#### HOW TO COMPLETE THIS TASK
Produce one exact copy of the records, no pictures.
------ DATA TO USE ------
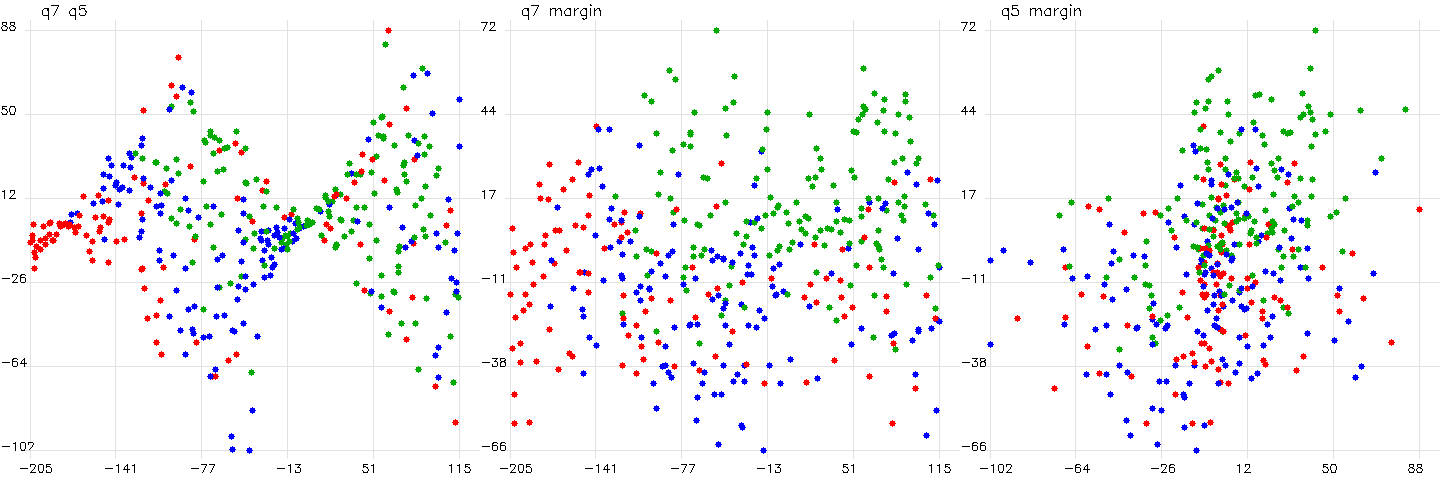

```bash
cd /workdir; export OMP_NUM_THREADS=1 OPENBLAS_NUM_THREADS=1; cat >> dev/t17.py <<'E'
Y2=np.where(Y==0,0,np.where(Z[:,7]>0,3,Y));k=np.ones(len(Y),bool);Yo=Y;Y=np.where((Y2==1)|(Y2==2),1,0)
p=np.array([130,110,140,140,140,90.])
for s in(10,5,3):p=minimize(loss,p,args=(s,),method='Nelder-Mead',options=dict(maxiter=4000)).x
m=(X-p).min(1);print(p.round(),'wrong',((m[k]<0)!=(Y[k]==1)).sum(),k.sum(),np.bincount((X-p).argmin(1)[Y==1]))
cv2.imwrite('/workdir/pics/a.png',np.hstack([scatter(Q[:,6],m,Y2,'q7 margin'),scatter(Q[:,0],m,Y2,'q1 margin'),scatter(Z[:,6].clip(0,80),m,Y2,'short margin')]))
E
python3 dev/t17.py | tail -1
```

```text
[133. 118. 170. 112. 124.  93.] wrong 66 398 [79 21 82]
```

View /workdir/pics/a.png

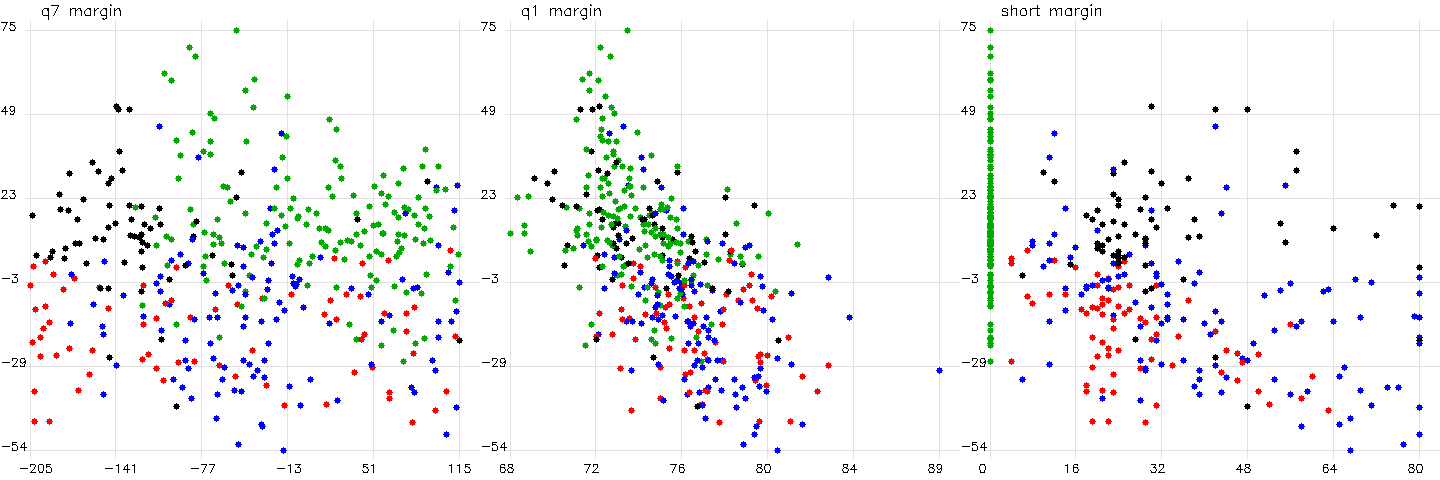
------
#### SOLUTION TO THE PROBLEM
```bash
cd /workdir; export OMP_NUM_THREADS=1 OPENBLAS_NUM_THREADS=1; cat >> dev/t17.py <<'E'
Y2=np.where(Y==0,0,np.where(Z[:,7]>0,3,Y));k=np.ones(len(Y),bool);Yo=Y;Y=np.where((Y2==1)|(Y2==2),1,0)
p=np.array([130,110,140,140,140,90.])
for s in(10,5,3):p=minimize(loss,p,args=(s,),method='Nelder-Mead',options=dict(maxiter=4000)).x
m=(X-p).min(1);print(p.round(),'wrong',((m[k]<0)!=(Y[k]==1)).sum(),k.sum(),np.bincount((X-p).argmin(1)[Y==1]))
cv2.imwrite('/workdir/pics/a.png',np.hstack([scatter(Q[:,6],m,Y2,'q7 margin'),scatter(Q[:,0],m,Y2,'q1 margin'),scatter(Z[:,6].clip(0,80),m,Y2,'short margin')]))
E
python3 dev/t17.py | tail -1
```

```text
[133. 118. 170. 112. 124.  93.] wrong 66 398 [79 21 82]
```

View /workdir/pics/a.png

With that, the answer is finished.